Young Ptolemy's advisors feared that Pompey, if allowed to live, might try to make Egypt his base of operations. If he did, the country would be ravaged in the ensuing struggle with Caesar. Ptolemy already had his hands full with Cleopatra, whose army was encamped near his at Pelusium. His position was by no means secure. It was hoped that killing Pompey would eliminate a threat, place Ptolemy in good stead with Caesar, and end Caesar's immediate business in Egypt. He would then depart, leaving the Egyptians to themselves. Consequently, Pompey was murdered as he was being transported to shore (while his wife and friends watched helplessly from his ship) at Pelusium. Achillas was the Egyptian who orchestrated the deed, but it was made more repugnant by the fact that Septimus, a former officer of Pompey, was the man who stabbed him.

Pompey had been the all conquering general, but now he was merely a fallen hero and a cause for further trouble. In all dealings with Rome, the Ptolemies had always tried to back the winner. Failed men were no longer worth honor or fear. As the king's tutor Theodotus said, "Dead men don't bite."

However Caesar had other ideas for Egypt. When Cleopatra's father had been unable to repay his loan, Caesar had assumed responsibility for the debt. He now informed the Egyptian government that he planned to collect what was due.

Caesar also made it clear that, as Roman consul, he meant to see that the will of his 'old friend' Ptolemy Auletes was carried out to the letter. This mean he was going to adjudicate the disagreement between Cleopatra and her brother and they should mend their quarrel and reconcile. In his official capacity; he summoned Ptolemy, still with his army, to Alexandria. He must have also summoned Cleopatra, who was probably with her troops. Apparently, he did not provide her with an escort since Plutarch describes the following device by which she safely arrived at Caesar's feet.

Cleopatra, taking only one of her friends with her (Apollodorus the Scilian), embarked in a small boat and landed at the palace when it was already getting dark. Since there seemed to be no other way of getting in unobserved, she stretched herself out full length inside a roll of bedding, and Apollodorus, after tying it up, carried it indoors to Caesar. This little trick of Cleopatra's, which showed her provocative impudence, is said to have been the first thing about her which captivated Caesar, and, as he grew to know her better, he was overcome by her charm and arranged that she and her brother be reconciled and should share the throne of Egypt together.

(Caesar 49.1-2)


Caesar and Cleopatra

What sort of woman did he see when the surprising bundle was unrolled and the 21 year old queen of Egypt tumbled out before him?

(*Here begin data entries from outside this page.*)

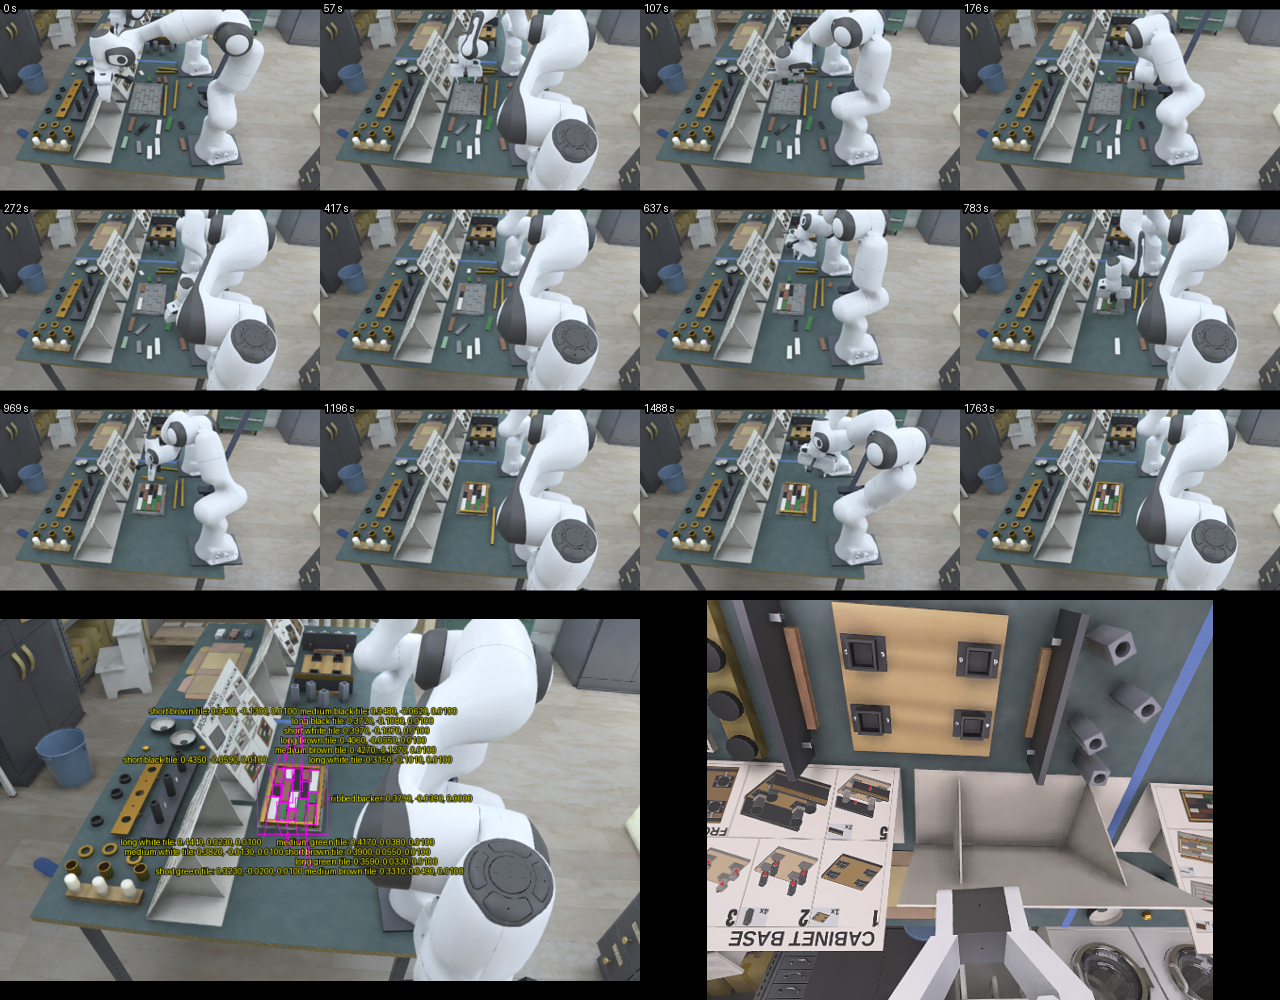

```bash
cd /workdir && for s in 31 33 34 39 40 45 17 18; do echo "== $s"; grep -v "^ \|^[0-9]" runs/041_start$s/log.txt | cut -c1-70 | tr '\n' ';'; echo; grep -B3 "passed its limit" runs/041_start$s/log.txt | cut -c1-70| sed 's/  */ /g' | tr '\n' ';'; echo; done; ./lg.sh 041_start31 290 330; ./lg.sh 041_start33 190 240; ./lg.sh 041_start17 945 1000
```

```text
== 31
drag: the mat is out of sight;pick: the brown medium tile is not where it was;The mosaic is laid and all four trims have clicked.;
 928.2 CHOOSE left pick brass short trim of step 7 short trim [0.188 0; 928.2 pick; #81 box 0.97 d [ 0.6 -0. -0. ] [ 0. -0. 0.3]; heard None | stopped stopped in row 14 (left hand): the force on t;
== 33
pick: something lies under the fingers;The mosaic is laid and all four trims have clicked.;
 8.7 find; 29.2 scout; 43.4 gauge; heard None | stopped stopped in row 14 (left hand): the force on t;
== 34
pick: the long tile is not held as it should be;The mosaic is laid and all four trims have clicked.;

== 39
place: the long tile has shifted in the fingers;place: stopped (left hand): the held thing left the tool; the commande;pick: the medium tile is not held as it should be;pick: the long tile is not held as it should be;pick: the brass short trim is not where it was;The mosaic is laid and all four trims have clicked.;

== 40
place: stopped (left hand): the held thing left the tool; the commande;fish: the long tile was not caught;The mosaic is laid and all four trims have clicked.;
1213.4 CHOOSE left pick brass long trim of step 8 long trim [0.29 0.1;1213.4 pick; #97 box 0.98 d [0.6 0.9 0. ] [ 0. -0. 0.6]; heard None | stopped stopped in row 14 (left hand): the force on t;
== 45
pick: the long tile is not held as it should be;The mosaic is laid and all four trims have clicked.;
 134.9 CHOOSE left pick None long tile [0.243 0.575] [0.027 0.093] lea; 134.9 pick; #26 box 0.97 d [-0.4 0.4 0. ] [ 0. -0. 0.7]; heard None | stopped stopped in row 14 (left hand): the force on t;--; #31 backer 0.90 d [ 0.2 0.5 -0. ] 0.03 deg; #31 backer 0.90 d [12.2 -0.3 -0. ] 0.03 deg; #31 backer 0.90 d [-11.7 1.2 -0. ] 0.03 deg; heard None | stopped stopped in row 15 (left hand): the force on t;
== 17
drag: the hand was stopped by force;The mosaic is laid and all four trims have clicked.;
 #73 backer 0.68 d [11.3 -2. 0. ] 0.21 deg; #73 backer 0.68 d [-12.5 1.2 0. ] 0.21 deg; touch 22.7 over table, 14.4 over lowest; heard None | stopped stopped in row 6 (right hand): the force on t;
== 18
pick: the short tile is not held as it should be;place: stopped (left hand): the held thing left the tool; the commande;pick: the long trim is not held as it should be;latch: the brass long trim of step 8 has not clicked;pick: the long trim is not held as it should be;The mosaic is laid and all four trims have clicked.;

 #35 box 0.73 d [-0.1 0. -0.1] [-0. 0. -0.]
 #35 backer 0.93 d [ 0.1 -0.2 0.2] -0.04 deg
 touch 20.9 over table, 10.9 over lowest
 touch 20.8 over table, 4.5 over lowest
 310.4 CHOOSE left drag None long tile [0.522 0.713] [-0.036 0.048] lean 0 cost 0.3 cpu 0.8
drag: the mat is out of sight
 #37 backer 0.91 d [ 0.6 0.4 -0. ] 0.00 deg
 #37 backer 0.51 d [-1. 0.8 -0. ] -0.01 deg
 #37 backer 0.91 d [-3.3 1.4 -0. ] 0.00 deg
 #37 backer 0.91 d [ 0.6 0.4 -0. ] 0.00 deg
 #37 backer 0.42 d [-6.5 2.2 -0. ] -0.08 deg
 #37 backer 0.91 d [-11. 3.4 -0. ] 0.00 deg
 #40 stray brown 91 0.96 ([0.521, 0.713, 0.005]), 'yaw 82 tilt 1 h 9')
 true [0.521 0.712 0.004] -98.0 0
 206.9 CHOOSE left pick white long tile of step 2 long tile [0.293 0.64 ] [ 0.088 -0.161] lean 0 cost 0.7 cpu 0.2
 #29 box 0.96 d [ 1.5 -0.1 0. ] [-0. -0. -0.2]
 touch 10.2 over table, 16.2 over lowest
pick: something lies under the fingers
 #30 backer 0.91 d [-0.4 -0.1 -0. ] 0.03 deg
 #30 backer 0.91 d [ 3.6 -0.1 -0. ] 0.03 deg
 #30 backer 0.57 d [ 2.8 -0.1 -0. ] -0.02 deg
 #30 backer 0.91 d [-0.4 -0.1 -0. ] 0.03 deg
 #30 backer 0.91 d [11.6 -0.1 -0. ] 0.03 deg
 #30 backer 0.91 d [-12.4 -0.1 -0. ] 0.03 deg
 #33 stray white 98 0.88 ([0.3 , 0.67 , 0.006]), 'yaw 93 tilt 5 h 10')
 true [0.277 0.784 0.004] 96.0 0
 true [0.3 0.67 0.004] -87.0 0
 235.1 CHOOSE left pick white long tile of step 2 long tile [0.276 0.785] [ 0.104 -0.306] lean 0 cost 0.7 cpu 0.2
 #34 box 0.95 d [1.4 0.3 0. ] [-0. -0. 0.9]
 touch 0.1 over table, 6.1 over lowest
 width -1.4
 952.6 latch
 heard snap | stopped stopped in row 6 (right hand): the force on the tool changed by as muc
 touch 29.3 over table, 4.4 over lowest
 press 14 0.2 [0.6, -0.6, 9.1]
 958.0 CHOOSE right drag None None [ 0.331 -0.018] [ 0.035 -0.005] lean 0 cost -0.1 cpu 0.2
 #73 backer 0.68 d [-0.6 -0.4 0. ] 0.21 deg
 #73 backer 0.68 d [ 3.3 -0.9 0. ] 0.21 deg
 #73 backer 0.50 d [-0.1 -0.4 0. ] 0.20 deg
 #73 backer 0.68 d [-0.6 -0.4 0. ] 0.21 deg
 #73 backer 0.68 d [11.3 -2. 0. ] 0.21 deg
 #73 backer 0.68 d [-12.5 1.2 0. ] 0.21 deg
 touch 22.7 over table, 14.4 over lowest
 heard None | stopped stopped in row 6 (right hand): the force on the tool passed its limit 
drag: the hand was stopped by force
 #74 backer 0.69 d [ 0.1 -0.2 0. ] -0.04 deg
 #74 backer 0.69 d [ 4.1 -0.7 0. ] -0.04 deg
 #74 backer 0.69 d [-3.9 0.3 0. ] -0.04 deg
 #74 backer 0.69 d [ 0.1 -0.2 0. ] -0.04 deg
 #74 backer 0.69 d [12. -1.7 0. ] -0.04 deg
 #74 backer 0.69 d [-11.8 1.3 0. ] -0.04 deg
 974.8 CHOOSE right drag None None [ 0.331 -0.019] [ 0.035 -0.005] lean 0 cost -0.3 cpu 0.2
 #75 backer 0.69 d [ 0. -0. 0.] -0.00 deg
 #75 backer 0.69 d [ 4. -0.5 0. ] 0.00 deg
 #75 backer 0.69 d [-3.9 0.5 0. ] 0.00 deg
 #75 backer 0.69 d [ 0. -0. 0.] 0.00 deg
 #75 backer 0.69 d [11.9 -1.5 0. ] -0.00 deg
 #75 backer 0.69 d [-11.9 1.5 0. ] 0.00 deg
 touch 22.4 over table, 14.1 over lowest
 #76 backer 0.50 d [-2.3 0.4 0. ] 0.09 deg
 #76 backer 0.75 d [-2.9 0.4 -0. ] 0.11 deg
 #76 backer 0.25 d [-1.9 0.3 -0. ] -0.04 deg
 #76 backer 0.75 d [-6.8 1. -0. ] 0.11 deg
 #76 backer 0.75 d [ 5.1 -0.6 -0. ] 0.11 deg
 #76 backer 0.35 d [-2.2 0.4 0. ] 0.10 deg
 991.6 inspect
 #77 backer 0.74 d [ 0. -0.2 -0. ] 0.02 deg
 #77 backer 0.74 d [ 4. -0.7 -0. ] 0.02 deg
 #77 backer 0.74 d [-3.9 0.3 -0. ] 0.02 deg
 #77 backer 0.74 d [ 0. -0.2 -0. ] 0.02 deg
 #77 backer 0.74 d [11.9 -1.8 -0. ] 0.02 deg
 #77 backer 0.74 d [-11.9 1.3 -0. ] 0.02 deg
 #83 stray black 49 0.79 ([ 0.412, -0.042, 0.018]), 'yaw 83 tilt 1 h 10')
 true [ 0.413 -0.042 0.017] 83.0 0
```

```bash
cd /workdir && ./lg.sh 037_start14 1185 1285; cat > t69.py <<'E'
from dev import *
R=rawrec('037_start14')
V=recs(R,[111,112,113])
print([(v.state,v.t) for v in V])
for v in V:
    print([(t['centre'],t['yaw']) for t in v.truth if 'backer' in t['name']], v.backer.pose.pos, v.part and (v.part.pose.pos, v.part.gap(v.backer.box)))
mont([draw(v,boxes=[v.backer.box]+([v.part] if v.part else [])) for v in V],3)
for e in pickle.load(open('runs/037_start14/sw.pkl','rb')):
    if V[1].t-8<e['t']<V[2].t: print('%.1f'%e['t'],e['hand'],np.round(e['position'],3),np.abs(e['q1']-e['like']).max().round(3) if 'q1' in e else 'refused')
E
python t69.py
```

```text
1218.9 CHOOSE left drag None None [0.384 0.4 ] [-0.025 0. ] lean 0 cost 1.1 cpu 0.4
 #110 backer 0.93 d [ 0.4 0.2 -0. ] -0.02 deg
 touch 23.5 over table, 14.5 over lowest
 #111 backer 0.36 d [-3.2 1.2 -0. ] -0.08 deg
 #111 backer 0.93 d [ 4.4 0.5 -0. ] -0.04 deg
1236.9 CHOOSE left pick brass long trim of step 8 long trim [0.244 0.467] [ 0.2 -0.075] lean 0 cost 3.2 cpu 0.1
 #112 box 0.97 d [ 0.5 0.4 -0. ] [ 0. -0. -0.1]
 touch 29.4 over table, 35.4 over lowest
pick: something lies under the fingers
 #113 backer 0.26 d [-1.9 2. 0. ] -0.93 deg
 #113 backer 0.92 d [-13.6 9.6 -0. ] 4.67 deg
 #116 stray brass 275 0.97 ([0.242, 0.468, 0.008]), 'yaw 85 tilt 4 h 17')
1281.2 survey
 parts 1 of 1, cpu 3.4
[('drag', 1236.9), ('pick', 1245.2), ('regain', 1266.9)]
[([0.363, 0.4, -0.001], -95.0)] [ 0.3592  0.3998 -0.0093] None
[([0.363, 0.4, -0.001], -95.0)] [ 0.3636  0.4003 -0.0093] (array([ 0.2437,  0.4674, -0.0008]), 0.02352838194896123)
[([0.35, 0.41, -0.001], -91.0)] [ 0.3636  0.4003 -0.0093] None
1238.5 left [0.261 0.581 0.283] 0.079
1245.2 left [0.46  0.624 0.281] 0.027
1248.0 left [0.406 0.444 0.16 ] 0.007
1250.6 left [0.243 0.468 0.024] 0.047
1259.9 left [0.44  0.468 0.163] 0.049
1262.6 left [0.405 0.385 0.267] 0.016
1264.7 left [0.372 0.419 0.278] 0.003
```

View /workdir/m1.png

She was a queen arising out of a famous past, a fabulous history that combined something of the glory of Alexander with the triumphant longevity of Egypt's story. Latin was not included in Plutarch's list of Cleopatra's languages. But it is unlikely that a girl talented enough to learn Ethiopian or Arabic and astute enough to judge the threat to Egypt from Rome, would neglect the tongue of the masters of the Mediterranean world. Whatever language they used, the emotional attachment between the two was undeniable, although Caesar was married and continued to have other mistresses.

Caesar may have been pleased by the enforced reconciliation he had effected between the two monarchs. But his presence in Egypt and his favoritism toward Cleopatra ultimately produced a war with her brother that literally came to the palace door in Alexandria. The sulky king ran lamenting into the street and tore the diadem from his head to stir up the natural resentment of the Alexandrians against Rome. In this he was helped by his advisors Pothinus and Achillas who felt their influence was receding as Cleopatra's advanced. The Egyptian army, still gathered near Pelusium was turned about and led by Achillas back to Alexandria to put the Romans under siege.

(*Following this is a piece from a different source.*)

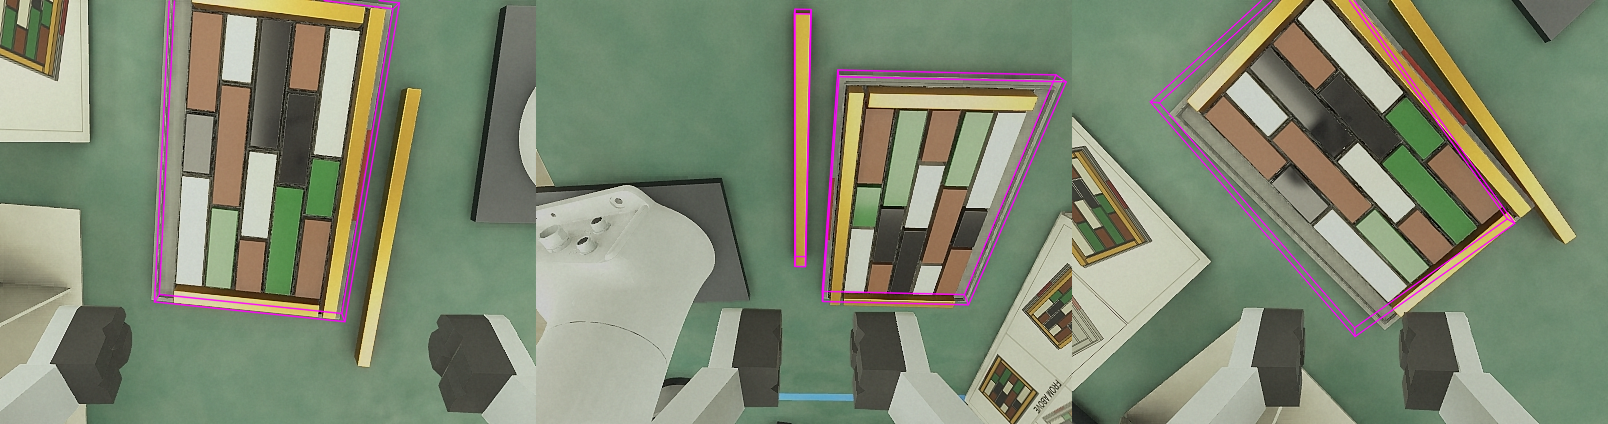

Since Cleopatra and young Ptolemy were still with Caesar in the palace, he could give the uprising the color of a rebellion against the lawful monarchs. But soon, Arsinoe, the younger sister of Cleopatra, escaped with the help of a eunuch named Ganymedes. She placed herself at the head of the resistance and raised the standard of legitimate rule against the puppet monarchs under Roman control. This advantage though was quickly lost when Arsinoe and Achillas began to quarrel. When Pothinus was caught sending messages from within the palace to the Alexandrians, Caesar had him executed.

In the street fighting that was taking place, a fire broke out, perhaps started by the Roman troops to destroy the grain warehouses on the docks. In this fire, a large store of papyri and bookrolls - Livy claims 40,000 volumes - was burnt. It was later rumored and then believed that the famous Library itself had been set on fire by Caesar's carelessness. The spreading of such a story certainly helped blacken Caesar's reputation in Alexandria.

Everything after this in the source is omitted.